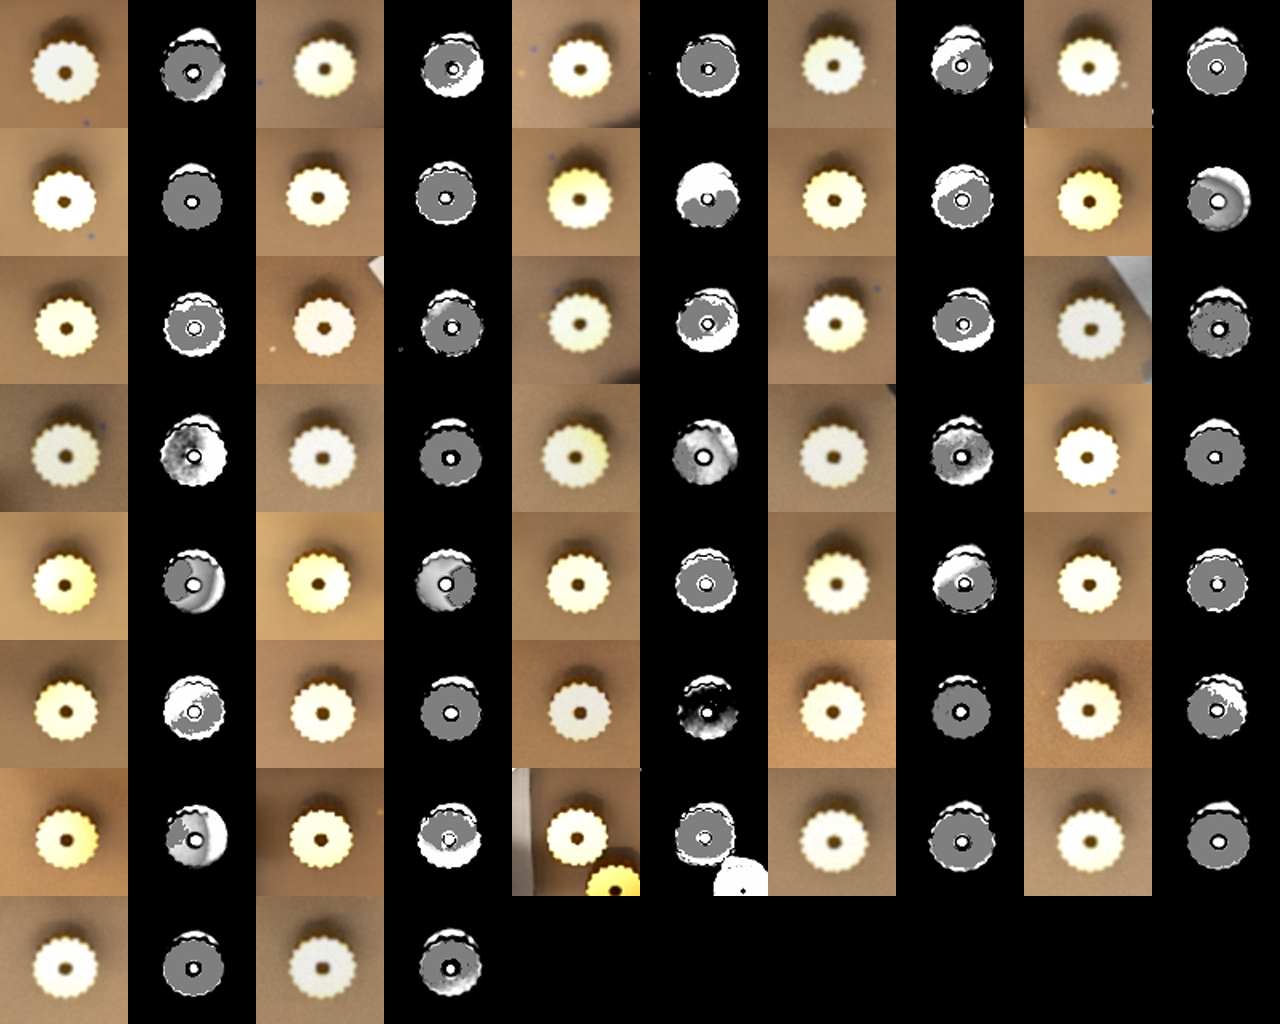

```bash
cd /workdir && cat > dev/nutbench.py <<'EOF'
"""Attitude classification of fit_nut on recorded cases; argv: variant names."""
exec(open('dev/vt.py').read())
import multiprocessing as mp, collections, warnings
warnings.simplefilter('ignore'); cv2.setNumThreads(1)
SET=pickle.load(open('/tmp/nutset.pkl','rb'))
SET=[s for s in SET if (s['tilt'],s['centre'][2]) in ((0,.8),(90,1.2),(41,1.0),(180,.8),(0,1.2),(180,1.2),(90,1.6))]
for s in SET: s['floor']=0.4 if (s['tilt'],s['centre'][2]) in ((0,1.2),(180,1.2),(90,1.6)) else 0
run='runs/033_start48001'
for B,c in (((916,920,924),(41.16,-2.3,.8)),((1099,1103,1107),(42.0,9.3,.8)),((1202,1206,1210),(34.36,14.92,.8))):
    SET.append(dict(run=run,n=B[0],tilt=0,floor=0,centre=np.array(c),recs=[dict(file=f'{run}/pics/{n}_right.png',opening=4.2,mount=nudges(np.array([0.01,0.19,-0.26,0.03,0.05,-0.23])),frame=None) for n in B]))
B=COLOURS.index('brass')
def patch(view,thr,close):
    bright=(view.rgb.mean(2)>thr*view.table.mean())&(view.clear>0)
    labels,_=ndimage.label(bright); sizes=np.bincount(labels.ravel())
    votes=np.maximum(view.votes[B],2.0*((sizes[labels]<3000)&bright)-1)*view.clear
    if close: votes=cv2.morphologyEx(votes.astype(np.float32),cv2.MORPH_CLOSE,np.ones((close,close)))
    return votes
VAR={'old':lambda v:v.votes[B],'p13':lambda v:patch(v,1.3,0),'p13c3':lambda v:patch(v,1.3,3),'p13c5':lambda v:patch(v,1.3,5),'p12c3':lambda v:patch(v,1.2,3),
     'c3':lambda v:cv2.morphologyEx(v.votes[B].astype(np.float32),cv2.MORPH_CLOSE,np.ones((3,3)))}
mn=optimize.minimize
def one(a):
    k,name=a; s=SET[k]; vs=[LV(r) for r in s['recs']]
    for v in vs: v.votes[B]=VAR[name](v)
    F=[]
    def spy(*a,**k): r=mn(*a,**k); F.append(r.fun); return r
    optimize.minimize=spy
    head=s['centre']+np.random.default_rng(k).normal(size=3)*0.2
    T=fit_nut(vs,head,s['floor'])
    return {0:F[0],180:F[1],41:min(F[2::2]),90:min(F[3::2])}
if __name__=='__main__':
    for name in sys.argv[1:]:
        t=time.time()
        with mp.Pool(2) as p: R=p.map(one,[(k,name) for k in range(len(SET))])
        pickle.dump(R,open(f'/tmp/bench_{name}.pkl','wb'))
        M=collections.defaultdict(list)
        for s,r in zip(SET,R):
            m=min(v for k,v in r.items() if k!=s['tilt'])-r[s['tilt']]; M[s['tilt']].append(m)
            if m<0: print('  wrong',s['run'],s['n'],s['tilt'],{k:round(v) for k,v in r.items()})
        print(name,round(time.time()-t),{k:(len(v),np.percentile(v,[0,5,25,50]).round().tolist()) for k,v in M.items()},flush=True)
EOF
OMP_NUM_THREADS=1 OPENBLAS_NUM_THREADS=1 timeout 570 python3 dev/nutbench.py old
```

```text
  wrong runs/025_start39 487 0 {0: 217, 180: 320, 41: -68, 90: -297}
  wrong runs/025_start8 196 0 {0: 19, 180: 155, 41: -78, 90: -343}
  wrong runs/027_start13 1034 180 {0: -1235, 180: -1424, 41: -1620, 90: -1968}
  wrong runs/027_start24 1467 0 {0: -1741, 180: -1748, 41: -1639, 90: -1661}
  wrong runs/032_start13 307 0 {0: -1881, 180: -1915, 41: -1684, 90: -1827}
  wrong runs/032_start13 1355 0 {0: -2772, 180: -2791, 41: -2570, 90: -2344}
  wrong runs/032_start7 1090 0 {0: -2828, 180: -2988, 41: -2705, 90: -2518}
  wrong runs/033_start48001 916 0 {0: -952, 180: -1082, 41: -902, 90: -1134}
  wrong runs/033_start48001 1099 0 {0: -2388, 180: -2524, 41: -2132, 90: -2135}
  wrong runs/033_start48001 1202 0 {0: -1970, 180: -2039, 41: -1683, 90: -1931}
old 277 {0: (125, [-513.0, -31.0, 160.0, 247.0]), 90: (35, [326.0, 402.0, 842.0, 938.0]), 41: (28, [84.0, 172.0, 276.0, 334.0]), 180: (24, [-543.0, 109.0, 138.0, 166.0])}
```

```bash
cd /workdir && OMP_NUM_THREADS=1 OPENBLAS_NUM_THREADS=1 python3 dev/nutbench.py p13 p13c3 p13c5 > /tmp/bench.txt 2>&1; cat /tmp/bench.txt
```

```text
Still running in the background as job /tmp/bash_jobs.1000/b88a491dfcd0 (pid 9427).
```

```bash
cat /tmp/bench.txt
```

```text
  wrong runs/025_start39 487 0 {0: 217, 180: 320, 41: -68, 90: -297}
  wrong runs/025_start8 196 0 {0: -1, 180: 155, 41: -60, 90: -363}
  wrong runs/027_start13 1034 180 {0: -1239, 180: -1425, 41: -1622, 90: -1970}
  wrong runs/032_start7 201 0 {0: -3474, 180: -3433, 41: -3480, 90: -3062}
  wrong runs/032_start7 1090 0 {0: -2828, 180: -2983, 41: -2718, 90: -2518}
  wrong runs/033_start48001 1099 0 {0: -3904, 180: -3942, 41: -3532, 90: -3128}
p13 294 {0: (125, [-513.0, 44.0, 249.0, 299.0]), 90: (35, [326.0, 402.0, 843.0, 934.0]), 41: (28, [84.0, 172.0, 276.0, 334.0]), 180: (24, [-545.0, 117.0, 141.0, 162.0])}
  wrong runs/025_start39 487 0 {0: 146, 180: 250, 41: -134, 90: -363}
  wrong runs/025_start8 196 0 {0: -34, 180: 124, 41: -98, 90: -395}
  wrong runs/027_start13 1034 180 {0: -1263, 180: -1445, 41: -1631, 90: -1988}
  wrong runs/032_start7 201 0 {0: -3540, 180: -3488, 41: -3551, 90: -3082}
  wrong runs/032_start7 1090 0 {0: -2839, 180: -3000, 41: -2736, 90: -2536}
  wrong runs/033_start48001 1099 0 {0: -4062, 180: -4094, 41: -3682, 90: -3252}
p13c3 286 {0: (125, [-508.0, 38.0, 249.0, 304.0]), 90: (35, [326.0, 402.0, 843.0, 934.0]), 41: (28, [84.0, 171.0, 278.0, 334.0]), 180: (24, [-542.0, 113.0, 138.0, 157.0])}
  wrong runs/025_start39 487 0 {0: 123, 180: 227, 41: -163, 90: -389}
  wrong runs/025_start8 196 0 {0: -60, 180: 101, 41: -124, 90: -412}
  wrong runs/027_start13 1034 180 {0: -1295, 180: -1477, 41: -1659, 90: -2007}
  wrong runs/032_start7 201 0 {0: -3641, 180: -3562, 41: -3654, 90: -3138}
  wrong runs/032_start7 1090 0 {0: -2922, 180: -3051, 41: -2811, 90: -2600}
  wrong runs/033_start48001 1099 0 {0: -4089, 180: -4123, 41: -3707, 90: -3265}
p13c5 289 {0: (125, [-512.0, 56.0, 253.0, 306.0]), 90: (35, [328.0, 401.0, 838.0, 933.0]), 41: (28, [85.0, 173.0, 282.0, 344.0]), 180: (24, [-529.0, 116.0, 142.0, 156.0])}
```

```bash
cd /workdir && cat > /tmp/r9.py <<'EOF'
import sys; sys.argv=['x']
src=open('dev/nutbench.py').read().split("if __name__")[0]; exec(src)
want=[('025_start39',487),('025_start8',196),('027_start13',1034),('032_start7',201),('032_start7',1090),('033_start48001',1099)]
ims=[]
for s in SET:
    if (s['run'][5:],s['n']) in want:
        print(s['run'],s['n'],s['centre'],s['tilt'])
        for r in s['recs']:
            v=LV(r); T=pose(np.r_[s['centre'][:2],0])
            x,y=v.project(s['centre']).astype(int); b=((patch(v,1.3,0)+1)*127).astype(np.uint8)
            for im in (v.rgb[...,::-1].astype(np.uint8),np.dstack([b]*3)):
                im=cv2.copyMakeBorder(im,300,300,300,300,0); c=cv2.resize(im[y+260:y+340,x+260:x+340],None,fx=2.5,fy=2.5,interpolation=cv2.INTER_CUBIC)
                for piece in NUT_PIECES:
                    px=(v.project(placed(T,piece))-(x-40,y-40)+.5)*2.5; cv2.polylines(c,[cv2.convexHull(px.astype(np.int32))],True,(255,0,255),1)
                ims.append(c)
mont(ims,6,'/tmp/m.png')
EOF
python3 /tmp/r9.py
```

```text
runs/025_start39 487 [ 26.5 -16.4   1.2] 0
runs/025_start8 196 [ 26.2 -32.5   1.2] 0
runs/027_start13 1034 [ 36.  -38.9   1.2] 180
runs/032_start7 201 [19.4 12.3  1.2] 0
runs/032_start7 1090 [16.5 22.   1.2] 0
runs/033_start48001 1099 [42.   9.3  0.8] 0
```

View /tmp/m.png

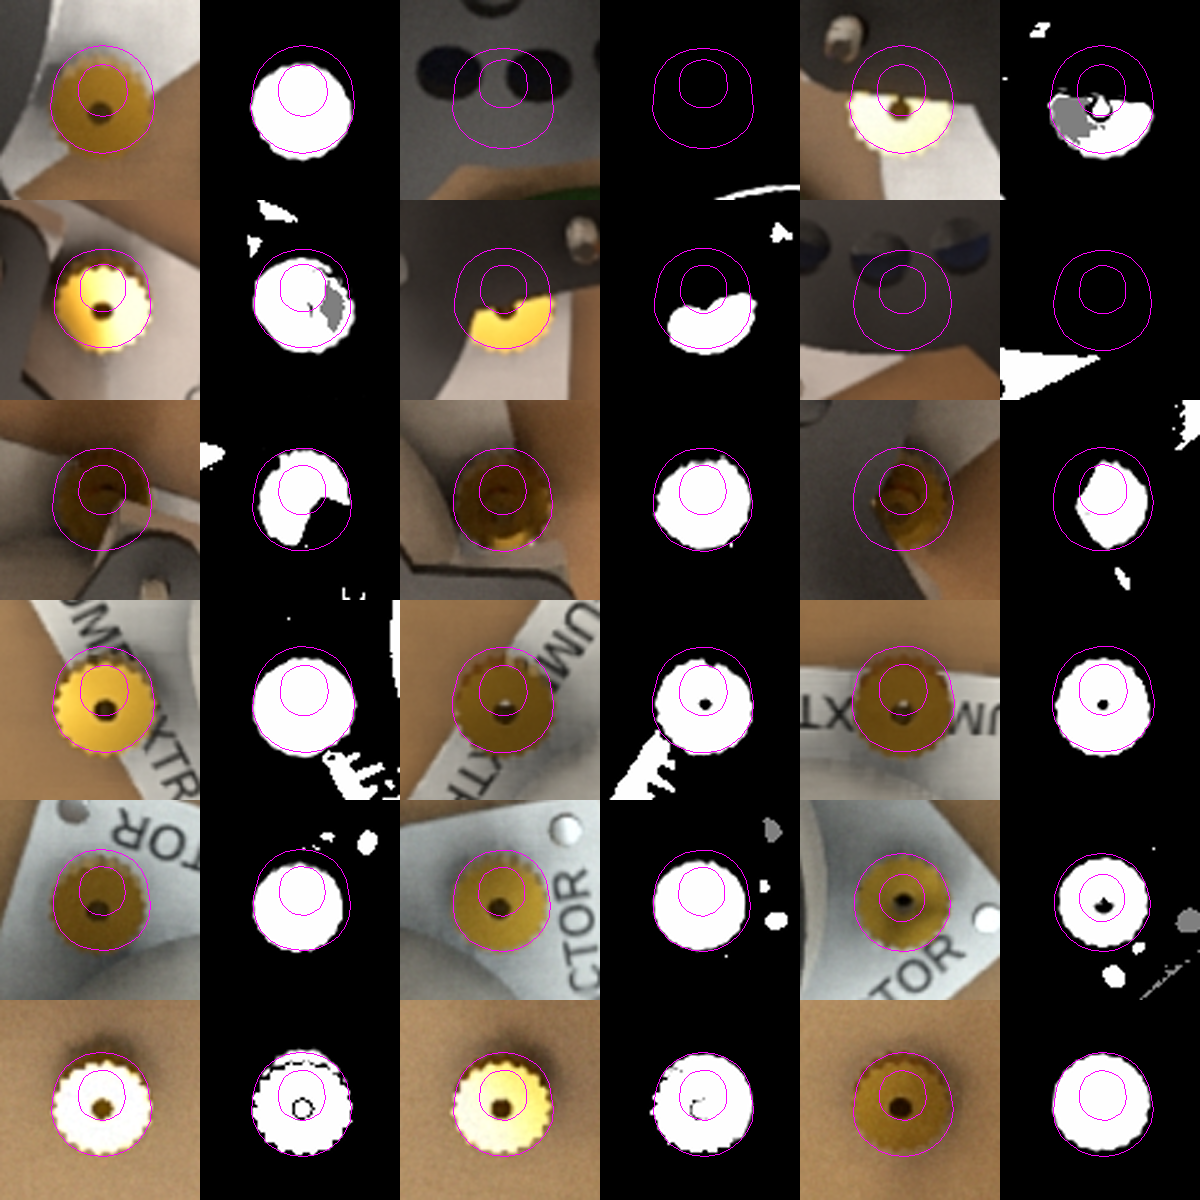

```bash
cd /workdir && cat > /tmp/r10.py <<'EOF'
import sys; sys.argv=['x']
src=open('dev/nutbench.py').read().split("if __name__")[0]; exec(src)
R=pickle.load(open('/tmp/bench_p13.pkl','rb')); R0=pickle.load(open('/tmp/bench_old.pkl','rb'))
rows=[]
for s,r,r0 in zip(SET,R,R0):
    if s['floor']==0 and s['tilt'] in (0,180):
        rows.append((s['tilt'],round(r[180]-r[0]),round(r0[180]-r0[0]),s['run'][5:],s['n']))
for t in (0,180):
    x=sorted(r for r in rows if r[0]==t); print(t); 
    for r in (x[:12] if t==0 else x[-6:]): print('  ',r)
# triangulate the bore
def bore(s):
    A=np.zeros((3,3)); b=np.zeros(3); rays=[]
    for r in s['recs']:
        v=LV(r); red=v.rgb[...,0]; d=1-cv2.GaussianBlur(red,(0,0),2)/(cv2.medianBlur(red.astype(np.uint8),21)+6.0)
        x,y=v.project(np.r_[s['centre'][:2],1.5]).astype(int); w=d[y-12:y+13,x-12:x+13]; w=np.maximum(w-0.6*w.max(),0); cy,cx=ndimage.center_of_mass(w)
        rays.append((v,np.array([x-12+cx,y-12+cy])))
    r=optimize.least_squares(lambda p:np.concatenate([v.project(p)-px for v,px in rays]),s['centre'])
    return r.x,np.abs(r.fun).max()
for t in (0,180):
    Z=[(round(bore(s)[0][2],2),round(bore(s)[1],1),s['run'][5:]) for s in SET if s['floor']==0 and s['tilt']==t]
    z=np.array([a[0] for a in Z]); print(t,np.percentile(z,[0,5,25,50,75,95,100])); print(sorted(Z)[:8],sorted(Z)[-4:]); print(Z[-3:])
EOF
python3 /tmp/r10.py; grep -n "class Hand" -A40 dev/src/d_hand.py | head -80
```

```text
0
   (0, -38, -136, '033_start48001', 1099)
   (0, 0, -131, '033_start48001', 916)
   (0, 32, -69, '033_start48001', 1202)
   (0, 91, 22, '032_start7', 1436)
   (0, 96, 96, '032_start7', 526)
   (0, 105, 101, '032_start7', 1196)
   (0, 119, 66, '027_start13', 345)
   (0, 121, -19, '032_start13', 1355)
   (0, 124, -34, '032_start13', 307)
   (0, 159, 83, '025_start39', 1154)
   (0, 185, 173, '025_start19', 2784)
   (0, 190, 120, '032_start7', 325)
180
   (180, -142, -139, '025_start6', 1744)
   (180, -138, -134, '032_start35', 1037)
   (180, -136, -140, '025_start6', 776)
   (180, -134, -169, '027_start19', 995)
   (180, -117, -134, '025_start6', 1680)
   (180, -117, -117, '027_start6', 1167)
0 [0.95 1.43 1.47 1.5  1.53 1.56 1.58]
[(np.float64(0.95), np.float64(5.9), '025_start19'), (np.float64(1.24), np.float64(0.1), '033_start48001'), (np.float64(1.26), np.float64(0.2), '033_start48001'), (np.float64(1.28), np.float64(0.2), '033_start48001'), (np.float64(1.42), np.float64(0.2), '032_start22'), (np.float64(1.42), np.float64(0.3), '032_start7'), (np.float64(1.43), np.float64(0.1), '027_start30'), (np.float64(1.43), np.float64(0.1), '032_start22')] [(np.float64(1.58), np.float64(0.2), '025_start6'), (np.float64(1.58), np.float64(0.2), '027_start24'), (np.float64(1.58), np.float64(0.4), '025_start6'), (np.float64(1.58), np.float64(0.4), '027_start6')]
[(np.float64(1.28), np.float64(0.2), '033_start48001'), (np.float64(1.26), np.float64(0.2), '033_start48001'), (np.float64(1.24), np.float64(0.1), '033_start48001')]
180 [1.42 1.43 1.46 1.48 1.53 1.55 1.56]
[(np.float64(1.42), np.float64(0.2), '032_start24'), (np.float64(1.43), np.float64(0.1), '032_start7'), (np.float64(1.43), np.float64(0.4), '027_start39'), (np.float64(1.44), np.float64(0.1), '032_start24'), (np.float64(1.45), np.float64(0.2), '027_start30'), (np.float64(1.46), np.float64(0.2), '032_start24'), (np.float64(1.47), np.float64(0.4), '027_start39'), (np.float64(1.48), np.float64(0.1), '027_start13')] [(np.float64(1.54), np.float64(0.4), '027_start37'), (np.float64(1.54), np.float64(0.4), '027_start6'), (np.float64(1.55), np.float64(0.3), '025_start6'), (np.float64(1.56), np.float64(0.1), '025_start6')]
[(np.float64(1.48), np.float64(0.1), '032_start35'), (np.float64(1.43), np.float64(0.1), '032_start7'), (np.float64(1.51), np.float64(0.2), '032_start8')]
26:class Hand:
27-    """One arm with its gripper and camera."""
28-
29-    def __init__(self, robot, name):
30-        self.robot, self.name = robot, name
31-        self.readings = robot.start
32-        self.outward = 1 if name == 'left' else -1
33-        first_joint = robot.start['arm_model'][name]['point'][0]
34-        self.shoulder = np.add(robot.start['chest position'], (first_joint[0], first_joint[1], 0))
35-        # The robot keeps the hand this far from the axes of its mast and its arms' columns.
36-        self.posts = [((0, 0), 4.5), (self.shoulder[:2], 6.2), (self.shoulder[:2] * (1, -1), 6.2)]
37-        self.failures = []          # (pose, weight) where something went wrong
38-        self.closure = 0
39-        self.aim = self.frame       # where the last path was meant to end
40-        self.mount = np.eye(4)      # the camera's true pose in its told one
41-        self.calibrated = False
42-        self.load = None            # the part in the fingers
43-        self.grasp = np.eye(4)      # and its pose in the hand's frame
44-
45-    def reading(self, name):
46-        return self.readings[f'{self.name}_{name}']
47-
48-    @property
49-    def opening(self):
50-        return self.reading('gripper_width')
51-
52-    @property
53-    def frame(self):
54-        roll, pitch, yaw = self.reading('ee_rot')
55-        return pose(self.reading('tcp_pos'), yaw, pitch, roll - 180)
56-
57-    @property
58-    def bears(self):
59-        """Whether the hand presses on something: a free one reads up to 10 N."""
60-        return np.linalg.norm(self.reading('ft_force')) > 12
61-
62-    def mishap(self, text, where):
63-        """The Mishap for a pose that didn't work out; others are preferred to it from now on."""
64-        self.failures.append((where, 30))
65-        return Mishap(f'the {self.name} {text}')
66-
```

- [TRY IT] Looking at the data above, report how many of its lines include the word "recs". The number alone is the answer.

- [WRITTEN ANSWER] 4